Der jetzt vorgestellte Marco Polo dürfte allerdings auch nur eine begrenzte Halbwertszeit haben. Daher sind die Neuerungen auch überschaubar, am Campingausbau hat sich nichts Wesentliches geändert, außer dass es nun farbige Möbeloberflächen gibt. 40 Jahre gibt es nun den Marco Polo und 40 Jahre hat ihn die Firma Westfalia in Rheda-Wiedenbrück gebaut, doch in absehbarer Zeit läuft der Vertrag zwischen Mercedes und Westfalia aus und wurde bisher nicht verlängert. Was Mercedes dann vorhat, darüber schweigen sich die Schwaben aus. Kommt der erste E-Camper? Kommt ein V-Klasse-Nachfolger? Die Lippen bleiben auch auf hartnäckiges Nachfragen hin verschlossen.

Es ist damit vielleicht der letzte seiner Art. Basis ist das Facelift der V-Klasse, heißt neuer Kühlergrill und neue LED-Rückleuchten. Und innen markant: das neue Armaturenbrett mit doppeltem Display. Das hat in Sachen Übersichtlichkeit und Modernität einen großen Schritt gemacht. Vor allem das Navigationssystem fällt ins Auge. Es filmt in Echtzeit, die vor einem liegende Situation und blendet bevorstehende Richtungswechsel ein. Beispielsweise führen einen dann Pfeile aus dem Kreisverkehr heraus oder in die Seitenstraße hinein.

Wer mag, kann dabei die teilautonomen Anleihen wie den aktiven Spurhalteassistenten nutzen, der sehr gut funktioniert und nur dezent nervt, wenn der Fahrer mal wieder mehr selber fahren soll. Auch wenn die V-Klasse technisch weitestgehend gleichgeblieben ist, das Luftfahrwerk und der neu gestaltete Armaturenbereich nehmen der V-Klasse ihre letzten Bräsigkeiten.

Die digitalen Neuheiten

Am Campingplatz angekommen, checke ich mal die Campingfunktionen. Auf der App wie auch in der Campersoftware MBAC, die im Fahrzeug aufgespielt ist, lässt sich einiges ablesen oder direkt steuern. Licht an, Licht aus. Wie viel Wasser an Bord ist und wie viel Strom die Batterie gerade noch hat? Die Kühlbox kann gesteuert werden, genauso wie die Heizung. Für rund 2.000 Euro Aufpreis gibt’s auch ein elektrisches Dach, das sich nun auch per App von außen hoch- und runterfahren lässt. Eine komfortable Ergänzung, die den Klappvorgang sehr rückenfreundlich gestaltet. Um dann perfekt eben liegen zu können, kann das optionale Airmatic-Luftfahrwerk konfiguriert werden (das beim Marco Polo mit den Zwangsoptionen Camper Level Control und dem Parkpaket mit 360 Grad-Kamera kommt). Das Fahrzeug nivelliert sich per Knopfdruck so aus, dass es eben steht. Dazu kann jedes Luftfederbein sechs Zentimeter hoch- oder runtergefahren werden. Sprich: Es können Höhenunterschiede von bis zu 12 Zentimetern ausgeglichen werden – was einem hohen Bordstein entspricht. Spoiler: Meine Nacht war angenehm erholsam.

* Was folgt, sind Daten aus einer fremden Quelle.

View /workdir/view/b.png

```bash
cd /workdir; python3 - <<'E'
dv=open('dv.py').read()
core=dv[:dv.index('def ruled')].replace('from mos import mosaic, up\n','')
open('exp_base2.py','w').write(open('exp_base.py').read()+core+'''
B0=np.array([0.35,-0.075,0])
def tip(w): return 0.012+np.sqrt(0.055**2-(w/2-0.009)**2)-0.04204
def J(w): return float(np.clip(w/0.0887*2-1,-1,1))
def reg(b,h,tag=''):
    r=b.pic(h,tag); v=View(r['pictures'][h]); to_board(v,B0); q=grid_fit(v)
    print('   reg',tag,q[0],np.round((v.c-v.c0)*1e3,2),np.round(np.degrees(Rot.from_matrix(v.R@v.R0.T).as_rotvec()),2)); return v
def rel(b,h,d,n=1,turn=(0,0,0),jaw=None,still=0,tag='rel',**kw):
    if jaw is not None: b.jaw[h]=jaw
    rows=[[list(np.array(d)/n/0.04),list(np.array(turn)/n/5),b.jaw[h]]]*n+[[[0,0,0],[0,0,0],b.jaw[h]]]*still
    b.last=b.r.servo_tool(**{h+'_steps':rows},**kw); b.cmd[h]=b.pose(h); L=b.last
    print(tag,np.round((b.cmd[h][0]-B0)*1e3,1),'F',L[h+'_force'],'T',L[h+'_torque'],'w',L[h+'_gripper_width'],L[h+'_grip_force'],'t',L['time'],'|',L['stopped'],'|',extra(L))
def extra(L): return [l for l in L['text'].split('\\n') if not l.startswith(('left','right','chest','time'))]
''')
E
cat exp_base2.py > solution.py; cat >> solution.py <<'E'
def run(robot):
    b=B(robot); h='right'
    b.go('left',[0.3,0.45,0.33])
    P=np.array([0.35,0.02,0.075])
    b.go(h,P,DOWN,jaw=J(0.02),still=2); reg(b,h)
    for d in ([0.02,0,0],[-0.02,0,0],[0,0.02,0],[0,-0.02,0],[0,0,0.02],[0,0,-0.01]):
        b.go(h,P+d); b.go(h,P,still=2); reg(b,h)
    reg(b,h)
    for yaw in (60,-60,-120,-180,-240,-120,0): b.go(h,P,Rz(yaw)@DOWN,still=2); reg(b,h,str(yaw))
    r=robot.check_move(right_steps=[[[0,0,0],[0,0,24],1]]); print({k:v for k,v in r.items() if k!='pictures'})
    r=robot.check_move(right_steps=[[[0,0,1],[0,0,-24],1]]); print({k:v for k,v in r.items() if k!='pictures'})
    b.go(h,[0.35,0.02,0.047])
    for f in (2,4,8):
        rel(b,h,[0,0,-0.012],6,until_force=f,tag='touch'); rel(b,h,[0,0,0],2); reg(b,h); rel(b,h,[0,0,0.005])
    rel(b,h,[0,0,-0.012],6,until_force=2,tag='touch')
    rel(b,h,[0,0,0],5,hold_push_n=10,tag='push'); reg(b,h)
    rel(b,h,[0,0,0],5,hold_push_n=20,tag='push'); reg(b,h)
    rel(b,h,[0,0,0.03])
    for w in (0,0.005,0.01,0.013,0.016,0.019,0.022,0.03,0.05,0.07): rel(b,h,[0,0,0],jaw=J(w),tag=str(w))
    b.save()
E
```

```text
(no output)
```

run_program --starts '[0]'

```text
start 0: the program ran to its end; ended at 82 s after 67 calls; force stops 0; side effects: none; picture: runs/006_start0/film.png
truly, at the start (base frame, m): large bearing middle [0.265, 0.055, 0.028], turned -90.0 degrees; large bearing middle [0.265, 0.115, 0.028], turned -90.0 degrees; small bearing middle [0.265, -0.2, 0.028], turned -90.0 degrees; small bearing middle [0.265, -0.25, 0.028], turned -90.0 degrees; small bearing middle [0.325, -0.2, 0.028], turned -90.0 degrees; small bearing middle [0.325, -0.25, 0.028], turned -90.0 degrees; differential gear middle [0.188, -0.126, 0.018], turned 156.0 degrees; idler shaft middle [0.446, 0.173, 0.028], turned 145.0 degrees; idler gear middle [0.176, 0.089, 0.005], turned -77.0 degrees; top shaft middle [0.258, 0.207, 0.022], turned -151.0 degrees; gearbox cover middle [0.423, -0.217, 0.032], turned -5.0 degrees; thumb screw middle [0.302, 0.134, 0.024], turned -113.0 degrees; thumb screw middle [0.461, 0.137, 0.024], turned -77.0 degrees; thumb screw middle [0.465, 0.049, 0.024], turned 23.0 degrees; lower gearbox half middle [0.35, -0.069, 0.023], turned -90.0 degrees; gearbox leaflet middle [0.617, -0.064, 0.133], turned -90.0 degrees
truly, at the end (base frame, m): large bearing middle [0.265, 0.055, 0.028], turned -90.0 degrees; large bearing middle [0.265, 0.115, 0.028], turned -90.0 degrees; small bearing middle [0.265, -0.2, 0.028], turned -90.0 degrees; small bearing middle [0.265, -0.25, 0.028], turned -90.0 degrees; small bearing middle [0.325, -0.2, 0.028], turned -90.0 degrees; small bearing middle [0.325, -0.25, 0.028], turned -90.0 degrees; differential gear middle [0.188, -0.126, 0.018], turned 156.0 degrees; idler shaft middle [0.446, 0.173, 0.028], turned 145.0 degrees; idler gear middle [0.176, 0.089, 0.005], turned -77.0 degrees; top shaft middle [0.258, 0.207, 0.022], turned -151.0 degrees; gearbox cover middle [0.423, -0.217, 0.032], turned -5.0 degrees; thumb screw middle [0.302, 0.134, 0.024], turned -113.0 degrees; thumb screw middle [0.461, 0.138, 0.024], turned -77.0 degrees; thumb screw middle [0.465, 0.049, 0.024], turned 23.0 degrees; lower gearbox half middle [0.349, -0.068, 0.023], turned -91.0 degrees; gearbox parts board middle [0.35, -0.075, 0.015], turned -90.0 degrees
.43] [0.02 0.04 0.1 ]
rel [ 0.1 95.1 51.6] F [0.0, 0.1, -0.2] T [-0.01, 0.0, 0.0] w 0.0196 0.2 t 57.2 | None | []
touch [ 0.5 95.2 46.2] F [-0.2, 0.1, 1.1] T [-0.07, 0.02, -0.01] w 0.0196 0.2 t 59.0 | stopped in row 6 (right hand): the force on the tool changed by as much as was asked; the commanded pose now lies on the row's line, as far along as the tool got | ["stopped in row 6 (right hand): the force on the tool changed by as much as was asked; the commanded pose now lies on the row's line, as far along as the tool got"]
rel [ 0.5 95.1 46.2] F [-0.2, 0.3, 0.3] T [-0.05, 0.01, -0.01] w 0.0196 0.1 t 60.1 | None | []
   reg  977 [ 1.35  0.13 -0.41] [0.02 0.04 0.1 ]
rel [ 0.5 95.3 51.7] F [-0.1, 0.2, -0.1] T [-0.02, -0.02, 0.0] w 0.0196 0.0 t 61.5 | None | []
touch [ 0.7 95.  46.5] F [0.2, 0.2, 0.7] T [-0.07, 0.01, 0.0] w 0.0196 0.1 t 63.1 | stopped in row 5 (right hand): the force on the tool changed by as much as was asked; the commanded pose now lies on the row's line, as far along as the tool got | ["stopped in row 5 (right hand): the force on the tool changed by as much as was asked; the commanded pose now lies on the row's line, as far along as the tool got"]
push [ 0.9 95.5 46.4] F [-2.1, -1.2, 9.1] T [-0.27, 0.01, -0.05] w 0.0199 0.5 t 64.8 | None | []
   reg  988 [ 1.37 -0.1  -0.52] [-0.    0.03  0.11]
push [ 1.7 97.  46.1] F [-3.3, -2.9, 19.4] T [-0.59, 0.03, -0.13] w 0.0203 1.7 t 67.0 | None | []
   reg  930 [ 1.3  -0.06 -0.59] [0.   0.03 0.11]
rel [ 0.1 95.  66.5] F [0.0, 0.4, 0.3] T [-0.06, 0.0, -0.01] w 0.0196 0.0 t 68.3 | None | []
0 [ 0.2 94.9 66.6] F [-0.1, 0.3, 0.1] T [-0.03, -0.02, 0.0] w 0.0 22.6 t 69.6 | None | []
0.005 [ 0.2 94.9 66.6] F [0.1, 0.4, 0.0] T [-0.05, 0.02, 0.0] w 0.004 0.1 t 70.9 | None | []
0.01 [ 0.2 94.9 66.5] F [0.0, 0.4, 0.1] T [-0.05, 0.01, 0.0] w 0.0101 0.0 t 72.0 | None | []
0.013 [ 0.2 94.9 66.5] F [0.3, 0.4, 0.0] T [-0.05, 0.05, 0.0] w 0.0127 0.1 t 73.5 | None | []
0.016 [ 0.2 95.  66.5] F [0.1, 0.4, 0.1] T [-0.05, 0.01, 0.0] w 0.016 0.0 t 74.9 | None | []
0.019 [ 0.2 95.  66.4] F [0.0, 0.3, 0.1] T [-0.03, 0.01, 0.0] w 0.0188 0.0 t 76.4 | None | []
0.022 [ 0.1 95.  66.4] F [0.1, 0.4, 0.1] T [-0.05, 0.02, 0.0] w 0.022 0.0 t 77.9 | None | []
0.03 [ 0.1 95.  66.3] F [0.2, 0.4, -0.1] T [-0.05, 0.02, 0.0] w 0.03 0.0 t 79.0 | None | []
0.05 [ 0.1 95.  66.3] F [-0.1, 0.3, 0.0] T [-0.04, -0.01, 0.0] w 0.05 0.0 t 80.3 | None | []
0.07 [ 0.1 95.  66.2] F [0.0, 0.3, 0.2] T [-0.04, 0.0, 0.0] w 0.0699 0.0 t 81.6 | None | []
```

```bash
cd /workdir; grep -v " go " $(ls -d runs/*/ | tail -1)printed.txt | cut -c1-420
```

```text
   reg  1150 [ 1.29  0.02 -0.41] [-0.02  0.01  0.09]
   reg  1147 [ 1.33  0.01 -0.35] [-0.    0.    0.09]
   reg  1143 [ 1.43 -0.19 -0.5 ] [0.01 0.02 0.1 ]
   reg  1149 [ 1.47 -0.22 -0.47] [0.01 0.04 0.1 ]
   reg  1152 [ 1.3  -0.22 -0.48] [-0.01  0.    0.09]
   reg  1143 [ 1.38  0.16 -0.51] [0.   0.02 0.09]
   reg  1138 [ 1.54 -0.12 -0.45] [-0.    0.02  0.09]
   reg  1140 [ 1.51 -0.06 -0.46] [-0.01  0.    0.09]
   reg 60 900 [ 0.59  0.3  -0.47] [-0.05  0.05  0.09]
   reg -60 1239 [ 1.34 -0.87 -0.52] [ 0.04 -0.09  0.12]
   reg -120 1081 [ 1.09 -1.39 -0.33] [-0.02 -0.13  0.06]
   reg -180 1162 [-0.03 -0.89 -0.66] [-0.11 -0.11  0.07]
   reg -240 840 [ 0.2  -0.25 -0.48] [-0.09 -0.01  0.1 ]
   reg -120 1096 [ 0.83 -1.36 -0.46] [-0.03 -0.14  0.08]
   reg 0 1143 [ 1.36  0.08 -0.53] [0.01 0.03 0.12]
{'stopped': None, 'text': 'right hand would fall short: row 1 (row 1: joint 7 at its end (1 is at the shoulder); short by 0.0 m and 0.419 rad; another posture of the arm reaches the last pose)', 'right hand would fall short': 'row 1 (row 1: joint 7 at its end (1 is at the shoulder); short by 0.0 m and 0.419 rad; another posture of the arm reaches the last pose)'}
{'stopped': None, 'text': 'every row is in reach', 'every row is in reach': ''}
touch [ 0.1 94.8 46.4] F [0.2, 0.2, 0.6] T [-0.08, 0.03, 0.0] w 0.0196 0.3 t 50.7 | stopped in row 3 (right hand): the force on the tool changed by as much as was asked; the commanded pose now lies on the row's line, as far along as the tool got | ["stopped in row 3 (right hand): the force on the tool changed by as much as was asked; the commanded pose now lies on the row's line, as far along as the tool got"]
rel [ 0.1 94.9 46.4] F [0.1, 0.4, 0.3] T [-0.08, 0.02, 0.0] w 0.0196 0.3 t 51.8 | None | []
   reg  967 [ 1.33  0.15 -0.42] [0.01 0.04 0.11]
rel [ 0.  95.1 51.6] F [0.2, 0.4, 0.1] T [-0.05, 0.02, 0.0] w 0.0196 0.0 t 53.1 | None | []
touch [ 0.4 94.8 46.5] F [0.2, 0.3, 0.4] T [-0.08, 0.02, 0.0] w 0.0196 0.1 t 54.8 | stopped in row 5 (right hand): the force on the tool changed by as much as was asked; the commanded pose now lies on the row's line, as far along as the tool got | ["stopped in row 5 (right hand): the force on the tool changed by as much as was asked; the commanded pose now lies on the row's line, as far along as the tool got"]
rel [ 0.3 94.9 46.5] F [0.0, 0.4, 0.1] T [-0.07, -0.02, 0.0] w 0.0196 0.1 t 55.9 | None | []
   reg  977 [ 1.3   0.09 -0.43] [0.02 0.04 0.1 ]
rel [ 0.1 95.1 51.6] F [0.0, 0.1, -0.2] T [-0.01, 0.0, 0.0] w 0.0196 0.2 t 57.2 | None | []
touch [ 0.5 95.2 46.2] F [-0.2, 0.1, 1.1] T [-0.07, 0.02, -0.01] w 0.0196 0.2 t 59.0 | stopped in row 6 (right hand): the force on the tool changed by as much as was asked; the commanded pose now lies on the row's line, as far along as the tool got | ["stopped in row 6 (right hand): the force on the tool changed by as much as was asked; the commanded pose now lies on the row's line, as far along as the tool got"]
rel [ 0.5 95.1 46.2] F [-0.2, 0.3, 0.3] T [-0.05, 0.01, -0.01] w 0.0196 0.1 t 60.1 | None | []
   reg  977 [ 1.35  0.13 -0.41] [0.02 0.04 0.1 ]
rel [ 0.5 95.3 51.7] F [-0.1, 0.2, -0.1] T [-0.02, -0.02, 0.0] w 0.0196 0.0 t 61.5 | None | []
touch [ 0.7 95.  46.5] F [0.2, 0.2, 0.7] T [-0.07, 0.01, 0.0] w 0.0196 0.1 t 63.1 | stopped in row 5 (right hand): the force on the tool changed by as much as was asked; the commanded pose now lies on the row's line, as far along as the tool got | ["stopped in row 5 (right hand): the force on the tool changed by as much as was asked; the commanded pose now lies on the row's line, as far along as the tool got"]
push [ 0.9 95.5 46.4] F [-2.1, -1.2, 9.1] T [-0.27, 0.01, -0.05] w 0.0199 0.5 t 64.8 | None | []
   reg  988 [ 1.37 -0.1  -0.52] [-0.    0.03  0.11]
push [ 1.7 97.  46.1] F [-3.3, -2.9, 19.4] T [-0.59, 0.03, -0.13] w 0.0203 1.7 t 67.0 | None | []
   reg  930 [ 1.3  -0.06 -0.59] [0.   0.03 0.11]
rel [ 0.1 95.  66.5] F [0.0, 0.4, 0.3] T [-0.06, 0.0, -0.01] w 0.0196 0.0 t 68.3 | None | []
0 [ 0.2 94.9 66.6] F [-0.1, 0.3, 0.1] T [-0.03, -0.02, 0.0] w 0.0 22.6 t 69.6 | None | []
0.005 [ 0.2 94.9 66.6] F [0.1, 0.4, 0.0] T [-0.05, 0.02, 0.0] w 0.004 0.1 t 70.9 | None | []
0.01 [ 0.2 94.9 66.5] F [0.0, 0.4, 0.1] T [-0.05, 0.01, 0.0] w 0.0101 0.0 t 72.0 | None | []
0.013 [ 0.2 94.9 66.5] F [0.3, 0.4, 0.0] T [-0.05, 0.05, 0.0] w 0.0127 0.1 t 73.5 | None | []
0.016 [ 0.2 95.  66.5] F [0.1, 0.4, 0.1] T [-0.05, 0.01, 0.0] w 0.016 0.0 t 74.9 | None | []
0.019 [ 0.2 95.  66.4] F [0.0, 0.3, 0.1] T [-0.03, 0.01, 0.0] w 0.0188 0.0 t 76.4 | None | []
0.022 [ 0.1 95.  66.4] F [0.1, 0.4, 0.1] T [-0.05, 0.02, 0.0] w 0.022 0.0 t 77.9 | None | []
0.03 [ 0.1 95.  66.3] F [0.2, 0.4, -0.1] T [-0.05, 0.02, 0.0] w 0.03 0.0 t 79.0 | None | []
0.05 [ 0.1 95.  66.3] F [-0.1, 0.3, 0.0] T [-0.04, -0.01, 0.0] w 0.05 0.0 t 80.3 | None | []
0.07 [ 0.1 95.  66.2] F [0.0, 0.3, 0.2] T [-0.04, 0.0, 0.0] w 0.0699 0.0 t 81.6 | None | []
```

Es zieht die Dunkelheit ein über Schottland. Ich mache per App die Heizung an. Das ist schon praktisch, von oben aus dem Bett alles steuern zu können.

Marco Polo (2024): Daten und Preis

  • Motor: Leistung 163/ 190/ 237 PS, 9-Gang-Automatik, Allrad (4.490 Euro) und Luftfahrwerk (3.689 Euro) optional.
  • Länge/Breite/Höhe: 5,14/1,93/1,99 m
  • Zul. Gesamtgewicht: 3,1 t
  • Personen: 4
  • Preise: ab 70.240 Euro
  • Bettenmaße: unten 2,03 x 1,13 m, oben 2,05 x 1,13 m
  • Ausstattung: Kompressorkühlbox 40 Liter, 2-Flammkocher, elektrisch umlegbare Rücksitzbank, Küchen- und Kleiderschrank, Dieselheizung

Vorstellung des neuen Marco Polo 2023

Mercedes verbindet damit das Versprechen von mehr Luxus. Die höchste Ausstattungslinie Exclusive ziert jetzt sogar ein stehender Stern auf der Motorhaube. Der Marco Polo besitzt immerhin einen Grill mit beleuchtetem Rahmen. Drinnen leuchtet das optionale Ambientelicht in 64 Farben. Neu sind die Armaturenbrett-Landschaft samt Ausströmern, das Multifunktionslenkrad sowie der große Widescreen-Bildschirm zur Anzeige von Instrumenten und Multimedia. Erstmals ist nun auch Keyless-Go möglich.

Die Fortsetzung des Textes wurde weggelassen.